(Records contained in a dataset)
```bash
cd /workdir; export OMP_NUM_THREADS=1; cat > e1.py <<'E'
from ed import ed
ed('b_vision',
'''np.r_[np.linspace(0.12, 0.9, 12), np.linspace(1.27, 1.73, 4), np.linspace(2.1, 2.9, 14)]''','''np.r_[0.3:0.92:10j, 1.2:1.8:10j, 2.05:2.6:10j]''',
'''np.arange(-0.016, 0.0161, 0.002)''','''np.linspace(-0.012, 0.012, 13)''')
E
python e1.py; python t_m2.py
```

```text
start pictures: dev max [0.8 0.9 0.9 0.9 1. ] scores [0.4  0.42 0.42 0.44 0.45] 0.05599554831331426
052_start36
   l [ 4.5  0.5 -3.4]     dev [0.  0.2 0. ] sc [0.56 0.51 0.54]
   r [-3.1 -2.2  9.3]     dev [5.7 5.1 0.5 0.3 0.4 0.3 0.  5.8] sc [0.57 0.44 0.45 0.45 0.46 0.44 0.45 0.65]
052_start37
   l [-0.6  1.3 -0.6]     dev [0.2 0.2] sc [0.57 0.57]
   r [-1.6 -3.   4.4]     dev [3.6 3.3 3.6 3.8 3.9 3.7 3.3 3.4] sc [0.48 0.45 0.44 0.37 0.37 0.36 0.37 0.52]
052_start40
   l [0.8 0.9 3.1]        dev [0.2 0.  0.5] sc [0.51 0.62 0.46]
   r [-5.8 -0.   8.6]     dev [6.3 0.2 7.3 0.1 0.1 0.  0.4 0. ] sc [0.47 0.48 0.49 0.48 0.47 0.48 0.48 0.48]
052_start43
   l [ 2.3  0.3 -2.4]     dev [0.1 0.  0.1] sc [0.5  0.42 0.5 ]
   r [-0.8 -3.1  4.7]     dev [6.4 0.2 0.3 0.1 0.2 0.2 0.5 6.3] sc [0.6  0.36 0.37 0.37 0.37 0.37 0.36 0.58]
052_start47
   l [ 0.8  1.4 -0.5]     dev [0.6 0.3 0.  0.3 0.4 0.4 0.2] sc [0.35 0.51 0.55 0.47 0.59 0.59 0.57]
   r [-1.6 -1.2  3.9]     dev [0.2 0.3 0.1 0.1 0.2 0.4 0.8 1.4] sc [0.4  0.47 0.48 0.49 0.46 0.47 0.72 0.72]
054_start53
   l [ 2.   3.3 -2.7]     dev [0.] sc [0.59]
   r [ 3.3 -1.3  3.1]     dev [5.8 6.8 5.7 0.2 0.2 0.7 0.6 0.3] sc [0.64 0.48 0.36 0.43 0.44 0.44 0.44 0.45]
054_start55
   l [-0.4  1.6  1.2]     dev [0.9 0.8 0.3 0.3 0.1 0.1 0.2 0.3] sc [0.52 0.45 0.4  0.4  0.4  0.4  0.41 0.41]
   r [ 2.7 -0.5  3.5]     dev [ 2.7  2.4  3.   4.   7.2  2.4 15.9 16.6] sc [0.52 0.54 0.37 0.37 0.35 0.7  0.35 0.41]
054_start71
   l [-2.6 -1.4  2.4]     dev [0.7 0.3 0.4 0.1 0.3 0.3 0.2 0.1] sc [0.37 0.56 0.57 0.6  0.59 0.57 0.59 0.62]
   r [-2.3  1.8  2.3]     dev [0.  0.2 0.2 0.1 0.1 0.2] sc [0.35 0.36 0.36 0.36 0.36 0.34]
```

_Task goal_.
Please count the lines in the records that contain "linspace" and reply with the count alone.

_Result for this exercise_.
2